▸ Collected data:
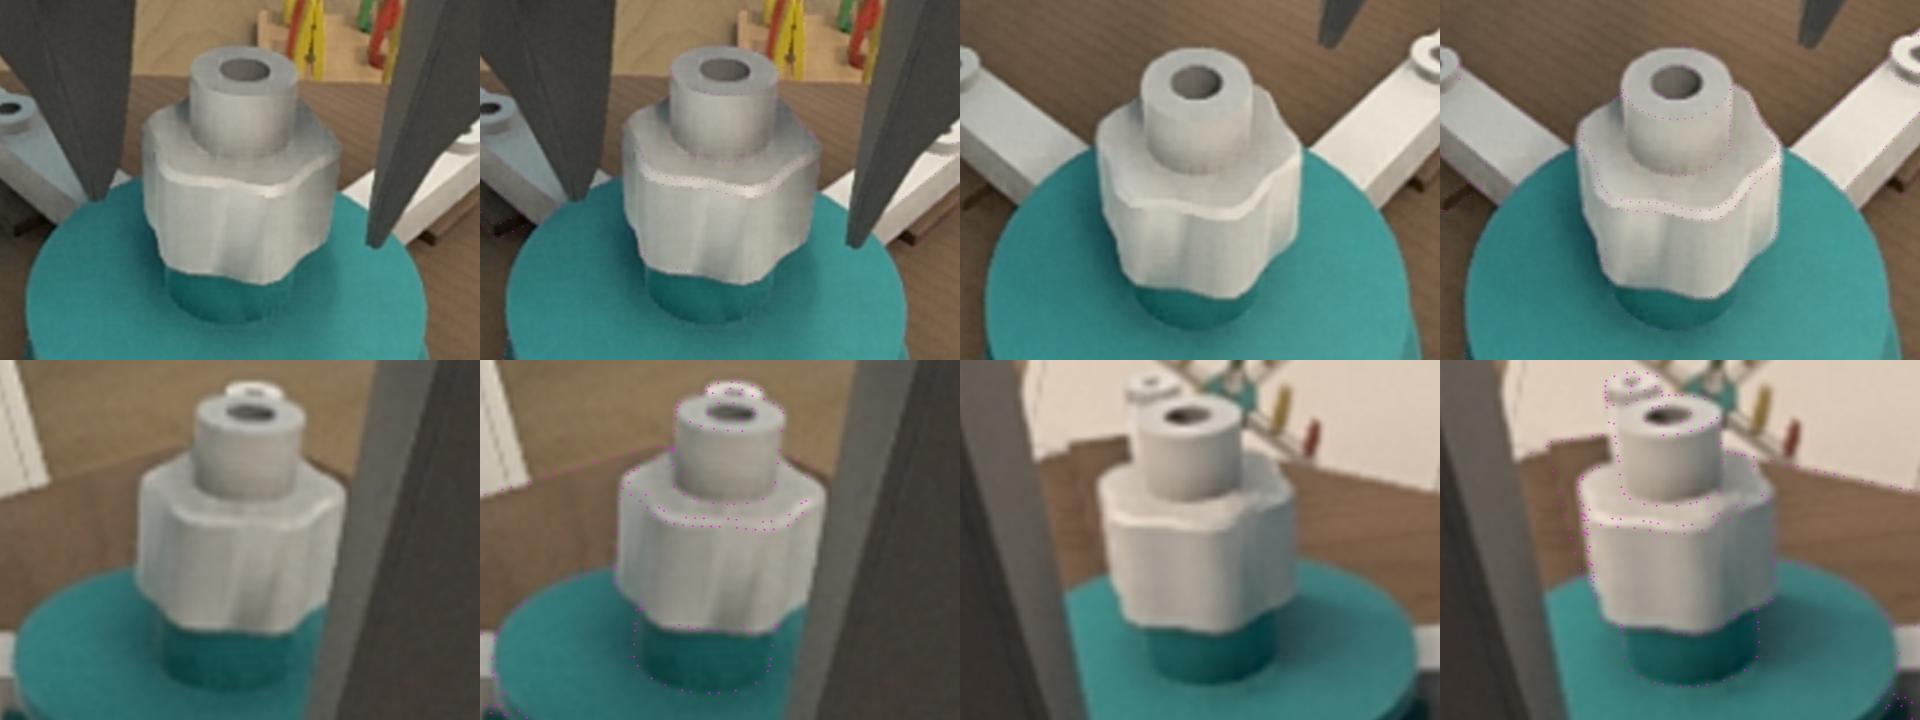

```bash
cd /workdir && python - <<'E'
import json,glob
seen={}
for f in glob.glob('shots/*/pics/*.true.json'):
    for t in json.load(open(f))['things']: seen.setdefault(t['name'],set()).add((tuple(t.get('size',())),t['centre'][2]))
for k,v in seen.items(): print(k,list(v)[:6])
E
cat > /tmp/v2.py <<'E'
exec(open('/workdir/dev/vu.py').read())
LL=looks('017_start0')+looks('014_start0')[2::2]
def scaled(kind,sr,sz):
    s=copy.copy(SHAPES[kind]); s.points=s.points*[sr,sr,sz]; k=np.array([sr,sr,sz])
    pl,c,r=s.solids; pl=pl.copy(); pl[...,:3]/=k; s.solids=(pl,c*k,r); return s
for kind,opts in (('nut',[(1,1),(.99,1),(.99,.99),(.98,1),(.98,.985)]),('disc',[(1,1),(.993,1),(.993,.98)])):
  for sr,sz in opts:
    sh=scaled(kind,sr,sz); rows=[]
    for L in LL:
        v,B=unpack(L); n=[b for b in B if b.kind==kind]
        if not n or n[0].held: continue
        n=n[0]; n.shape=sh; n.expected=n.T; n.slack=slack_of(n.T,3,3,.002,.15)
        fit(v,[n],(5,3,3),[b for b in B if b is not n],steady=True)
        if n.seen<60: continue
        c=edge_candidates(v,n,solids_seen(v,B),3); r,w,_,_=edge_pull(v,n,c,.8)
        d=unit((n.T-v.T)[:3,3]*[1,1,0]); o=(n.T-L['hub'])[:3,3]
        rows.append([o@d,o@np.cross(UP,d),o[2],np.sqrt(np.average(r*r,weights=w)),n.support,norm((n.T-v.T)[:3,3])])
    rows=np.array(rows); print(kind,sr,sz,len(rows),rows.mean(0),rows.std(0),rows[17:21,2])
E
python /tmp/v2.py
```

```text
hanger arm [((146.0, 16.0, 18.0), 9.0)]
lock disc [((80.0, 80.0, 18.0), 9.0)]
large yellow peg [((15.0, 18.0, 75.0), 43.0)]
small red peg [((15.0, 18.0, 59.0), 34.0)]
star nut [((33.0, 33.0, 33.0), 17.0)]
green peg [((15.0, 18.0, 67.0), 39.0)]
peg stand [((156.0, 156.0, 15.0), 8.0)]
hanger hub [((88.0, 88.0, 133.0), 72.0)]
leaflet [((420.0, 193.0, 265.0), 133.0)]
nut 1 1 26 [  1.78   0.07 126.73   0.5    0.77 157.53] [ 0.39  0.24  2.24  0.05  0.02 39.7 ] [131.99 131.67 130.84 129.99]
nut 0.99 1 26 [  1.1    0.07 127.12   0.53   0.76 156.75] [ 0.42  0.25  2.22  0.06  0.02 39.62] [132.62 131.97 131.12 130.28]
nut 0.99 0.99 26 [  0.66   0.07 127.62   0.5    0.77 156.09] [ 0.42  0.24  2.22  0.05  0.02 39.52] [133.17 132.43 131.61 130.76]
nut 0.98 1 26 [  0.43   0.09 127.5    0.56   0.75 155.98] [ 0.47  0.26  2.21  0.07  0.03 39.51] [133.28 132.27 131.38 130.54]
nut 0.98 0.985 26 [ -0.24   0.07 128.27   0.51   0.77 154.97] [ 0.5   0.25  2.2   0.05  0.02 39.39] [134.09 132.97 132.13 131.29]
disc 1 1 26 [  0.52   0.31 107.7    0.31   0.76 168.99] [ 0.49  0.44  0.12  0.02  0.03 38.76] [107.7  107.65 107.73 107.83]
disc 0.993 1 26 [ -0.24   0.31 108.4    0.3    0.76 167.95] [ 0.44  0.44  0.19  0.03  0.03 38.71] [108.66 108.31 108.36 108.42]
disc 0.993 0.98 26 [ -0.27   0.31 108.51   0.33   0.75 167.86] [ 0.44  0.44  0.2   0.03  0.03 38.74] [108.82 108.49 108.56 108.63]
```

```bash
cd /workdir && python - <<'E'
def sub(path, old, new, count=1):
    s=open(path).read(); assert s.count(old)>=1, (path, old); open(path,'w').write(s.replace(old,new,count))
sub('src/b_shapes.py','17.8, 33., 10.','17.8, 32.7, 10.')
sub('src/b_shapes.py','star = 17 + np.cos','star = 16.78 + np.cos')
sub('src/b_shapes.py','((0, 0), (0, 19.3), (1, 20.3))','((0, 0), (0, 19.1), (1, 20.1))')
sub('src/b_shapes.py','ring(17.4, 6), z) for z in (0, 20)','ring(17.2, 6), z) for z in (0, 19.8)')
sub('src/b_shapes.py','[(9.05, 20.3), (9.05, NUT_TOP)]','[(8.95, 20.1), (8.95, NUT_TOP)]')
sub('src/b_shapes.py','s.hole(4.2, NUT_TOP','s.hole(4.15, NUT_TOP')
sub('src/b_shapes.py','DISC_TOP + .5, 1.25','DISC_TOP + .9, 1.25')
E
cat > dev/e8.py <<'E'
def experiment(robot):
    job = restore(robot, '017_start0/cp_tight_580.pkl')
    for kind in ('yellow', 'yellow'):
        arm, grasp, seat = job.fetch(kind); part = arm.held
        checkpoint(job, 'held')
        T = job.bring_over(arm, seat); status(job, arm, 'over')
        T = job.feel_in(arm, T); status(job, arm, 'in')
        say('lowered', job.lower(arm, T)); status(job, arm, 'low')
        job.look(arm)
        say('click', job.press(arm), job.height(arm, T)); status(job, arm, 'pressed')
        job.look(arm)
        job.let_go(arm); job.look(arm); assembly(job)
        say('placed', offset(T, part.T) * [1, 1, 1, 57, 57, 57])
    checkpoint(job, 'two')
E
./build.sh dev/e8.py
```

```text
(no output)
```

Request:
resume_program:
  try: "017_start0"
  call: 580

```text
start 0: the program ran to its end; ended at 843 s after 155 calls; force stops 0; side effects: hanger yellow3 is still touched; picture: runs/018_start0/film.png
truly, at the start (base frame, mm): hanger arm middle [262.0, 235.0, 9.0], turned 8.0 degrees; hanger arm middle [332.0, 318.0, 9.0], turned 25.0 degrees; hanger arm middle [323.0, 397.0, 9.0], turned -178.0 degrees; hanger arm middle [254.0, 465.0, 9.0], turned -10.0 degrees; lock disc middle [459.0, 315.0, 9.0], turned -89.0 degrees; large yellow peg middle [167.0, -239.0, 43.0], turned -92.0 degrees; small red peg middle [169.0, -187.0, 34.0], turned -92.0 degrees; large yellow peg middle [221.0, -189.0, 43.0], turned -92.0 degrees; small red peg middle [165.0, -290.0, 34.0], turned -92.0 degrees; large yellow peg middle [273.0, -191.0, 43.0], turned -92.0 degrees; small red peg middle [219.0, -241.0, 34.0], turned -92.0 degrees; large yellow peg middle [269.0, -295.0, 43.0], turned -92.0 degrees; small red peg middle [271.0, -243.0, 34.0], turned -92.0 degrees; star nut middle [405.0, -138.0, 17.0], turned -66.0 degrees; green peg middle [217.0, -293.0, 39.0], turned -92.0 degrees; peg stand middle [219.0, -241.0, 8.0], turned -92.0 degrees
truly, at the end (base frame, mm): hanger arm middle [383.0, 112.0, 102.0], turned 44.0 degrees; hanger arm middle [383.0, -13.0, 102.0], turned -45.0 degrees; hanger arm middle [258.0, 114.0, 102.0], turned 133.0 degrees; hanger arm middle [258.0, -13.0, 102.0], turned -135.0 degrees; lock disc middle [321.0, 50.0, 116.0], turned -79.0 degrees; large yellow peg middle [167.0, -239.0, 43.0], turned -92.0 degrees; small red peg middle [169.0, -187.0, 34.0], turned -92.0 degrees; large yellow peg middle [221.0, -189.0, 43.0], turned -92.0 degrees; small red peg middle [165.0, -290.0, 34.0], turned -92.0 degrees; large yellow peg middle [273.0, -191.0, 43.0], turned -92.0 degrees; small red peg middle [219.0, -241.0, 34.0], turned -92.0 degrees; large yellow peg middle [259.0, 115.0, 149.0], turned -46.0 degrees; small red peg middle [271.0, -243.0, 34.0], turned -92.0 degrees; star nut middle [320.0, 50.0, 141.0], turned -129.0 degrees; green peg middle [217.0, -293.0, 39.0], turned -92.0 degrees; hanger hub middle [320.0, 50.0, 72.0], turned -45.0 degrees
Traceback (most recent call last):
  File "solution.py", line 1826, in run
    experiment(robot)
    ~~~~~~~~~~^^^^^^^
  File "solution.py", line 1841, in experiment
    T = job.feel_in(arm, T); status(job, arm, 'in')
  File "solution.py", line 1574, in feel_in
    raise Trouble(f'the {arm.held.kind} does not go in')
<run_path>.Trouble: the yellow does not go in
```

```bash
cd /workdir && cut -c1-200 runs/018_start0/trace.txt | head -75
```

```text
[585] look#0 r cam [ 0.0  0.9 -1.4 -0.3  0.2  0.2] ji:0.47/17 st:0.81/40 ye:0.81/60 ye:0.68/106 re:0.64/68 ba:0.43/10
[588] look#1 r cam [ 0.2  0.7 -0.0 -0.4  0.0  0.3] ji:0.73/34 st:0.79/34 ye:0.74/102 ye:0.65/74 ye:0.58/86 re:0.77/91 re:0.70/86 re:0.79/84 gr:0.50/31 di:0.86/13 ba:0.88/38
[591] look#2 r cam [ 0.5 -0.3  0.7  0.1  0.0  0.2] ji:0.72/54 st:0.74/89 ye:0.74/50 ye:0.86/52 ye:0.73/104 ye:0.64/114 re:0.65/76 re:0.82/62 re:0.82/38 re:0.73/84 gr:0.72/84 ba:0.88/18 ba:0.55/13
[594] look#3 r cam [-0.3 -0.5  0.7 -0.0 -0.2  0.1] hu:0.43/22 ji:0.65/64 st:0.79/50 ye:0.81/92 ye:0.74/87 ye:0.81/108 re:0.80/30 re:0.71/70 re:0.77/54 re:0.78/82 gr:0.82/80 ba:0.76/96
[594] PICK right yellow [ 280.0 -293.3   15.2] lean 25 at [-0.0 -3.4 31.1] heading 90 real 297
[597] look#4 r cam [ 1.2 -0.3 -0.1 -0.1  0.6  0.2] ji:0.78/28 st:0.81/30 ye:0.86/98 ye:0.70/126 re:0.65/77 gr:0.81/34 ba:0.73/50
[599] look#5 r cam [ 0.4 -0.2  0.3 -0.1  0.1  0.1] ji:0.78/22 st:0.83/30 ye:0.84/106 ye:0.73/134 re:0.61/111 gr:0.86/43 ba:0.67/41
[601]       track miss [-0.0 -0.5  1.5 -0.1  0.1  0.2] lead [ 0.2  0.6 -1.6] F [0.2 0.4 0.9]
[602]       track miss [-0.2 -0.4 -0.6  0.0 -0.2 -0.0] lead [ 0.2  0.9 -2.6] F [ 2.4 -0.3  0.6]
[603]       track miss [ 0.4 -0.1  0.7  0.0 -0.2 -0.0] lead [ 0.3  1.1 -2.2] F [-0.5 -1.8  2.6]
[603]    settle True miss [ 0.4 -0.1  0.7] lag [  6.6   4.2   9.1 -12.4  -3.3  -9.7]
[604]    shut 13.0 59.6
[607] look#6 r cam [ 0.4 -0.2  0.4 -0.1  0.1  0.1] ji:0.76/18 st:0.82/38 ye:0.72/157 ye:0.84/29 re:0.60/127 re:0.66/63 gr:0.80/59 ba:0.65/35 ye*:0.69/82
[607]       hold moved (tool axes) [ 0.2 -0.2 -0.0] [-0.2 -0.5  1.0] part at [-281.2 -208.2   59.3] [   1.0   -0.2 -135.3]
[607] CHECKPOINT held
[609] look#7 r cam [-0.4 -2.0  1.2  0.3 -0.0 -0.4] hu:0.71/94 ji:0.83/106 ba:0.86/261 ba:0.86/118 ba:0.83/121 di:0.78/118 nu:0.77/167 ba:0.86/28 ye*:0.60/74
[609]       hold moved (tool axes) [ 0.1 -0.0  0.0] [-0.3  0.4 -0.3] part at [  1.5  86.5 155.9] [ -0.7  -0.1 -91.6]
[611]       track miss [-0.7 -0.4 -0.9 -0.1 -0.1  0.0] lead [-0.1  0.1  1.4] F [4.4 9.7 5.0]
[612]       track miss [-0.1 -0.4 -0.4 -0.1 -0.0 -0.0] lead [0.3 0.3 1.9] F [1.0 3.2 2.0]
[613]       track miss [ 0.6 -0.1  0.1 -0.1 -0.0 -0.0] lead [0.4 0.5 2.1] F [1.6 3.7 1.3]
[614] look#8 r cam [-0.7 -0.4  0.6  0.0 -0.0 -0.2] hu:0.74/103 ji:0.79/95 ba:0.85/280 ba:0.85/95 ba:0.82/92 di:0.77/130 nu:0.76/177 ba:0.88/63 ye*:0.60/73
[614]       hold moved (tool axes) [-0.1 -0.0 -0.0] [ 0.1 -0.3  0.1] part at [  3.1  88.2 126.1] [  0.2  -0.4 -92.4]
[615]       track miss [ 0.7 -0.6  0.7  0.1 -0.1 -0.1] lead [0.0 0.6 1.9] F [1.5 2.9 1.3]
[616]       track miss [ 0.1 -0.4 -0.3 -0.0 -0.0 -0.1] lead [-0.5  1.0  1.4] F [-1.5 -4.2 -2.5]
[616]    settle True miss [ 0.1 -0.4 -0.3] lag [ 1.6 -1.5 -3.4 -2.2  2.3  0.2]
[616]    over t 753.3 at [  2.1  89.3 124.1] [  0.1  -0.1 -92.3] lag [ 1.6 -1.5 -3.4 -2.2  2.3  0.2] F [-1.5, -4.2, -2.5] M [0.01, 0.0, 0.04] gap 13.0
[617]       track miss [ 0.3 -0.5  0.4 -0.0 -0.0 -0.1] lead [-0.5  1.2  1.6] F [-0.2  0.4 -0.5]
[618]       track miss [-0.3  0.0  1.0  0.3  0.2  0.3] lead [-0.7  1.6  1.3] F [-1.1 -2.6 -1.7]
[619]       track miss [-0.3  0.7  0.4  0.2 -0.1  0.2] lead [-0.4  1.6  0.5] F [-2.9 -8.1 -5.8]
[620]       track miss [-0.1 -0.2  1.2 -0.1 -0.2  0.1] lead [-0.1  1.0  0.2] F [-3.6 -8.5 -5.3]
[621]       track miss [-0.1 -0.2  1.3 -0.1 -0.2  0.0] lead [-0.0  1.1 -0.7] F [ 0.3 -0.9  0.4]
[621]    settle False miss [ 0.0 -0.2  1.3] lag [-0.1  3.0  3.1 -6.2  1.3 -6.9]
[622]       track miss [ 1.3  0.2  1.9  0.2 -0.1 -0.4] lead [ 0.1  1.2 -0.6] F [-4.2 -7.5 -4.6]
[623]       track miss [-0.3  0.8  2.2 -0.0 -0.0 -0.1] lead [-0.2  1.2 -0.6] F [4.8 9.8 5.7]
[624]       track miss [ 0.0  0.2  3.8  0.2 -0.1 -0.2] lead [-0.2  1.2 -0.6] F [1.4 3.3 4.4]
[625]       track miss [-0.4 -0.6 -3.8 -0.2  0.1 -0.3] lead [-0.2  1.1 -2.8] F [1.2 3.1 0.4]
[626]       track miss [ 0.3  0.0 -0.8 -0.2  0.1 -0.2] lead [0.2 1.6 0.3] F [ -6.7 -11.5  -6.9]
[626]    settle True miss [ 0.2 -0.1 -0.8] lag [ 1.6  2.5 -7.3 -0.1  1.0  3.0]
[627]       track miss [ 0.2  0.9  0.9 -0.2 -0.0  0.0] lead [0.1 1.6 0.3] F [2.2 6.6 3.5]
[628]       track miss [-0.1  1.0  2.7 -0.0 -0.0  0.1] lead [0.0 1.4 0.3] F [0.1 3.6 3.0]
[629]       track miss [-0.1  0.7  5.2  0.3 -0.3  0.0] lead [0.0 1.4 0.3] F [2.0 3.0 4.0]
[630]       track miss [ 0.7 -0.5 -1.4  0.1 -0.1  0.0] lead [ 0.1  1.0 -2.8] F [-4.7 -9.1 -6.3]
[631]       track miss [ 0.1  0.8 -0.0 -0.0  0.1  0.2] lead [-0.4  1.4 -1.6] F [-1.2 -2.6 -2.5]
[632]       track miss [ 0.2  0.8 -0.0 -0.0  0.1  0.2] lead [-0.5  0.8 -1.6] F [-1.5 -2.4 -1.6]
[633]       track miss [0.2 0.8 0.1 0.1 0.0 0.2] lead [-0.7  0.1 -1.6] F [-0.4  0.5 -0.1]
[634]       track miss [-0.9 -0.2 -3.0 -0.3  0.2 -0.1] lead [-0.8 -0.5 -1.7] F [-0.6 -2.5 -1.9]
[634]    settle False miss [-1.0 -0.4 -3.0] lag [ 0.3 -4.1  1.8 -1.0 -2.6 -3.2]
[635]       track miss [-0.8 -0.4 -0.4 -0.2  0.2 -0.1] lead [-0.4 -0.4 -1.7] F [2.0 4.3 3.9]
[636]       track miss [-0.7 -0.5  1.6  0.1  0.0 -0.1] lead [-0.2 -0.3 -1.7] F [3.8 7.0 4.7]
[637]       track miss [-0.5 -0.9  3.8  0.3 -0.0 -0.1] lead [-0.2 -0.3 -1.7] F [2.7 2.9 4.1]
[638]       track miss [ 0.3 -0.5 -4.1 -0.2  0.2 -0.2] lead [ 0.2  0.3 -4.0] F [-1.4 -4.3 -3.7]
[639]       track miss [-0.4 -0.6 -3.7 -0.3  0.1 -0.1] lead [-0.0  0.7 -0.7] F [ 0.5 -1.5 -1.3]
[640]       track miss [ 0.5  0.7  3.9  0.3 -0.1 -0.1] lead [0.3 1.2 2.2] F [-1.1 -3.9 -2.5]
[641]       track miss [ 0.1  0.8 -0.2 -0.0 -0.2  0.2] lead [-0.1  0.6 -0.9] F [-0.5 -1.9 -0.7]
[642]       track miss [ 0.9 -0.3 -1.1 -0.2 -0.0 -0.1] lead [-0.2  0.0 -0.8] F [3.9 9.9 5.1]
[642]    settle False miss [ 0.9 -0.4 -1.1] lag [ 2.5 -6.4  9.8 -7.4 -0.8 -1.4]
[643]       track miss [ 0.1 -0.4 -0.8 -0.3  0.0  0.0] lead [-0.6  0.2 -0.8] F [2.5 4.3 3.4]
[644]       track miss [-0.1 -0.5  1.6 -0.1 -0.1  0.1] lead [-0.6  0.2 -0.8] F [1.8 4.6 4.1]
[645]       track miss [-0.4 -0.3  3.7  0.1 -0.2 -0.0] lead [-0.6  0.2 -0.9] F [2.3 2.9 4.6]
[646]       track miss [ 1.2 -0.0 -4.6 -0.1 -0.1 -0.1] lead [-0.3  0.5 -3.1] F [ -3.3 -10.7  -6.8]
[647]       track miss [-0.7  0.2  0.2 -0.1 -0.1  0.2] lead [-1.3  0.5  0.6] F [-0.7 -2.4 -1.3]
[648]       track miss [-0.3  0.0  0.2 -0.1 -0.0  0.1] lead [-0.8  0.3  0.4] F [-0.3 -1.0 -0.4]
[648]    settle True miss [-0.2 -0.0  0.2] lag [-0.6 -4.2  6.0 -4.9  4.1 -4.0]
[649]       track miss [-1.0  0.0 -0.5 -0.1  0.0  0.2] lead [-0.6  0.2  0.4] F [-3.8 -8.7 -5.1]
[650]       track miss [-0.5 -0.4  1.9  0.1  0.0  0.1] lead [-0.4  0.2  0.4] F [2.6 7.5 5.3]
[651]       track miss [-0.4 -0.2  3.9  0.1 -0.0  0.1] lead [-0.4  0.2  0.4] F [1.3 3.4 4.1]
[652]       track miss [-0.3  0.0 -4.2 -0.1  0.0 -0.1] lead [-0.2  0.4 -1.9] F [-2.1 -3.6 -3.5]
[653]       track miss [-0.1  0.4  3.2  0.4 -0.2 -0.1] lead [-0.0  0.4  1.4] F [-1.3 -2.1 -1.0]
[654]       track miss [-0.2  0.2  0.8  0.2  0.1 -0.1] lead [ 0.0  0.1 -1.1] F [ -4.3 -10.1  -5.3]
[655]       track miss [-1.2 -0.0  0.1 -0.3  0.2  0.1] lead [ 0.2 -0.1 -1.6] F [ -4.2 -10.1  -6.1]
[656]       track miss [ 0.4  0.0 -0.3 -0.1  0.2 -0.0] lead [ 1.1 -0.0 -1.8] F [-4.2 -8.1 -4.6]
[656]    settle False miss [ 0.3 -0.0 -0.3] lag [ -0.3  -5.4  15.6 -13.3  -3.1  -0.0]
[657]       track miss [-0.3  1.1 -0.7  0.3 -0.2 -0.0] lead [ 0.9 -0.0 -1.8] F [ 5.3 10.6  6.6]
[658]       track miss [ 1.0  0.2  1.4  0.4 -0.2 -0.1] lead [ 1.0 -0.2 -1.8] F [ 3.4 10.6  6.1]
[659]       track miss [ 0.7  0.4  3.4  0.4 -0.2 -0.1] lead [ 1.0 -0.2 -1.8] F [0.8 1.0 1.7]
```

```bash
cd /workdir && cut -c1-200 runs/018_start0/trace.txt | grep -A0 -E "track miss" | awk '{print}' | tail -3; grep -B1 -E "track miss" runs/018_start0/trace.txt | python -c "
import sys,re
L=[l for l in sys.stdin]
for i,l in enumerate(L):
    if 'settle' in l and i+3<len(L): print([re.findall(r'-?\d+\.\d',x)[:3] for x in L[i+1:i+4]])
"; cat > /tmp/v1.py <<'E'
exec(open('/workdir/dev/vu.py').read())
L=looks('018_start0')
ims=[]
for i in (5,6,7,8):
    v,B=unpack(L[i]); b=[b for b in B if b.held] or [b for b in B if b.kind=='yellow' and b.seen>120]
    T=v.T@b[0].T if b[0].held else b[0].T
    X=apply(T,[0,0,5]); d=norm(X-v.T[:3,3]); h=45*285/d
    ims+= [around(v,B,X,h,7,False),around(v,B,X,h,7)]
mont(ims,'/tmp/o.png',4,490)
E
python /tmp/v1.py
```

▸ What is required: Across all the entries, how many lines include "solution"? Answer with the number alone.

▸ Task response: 3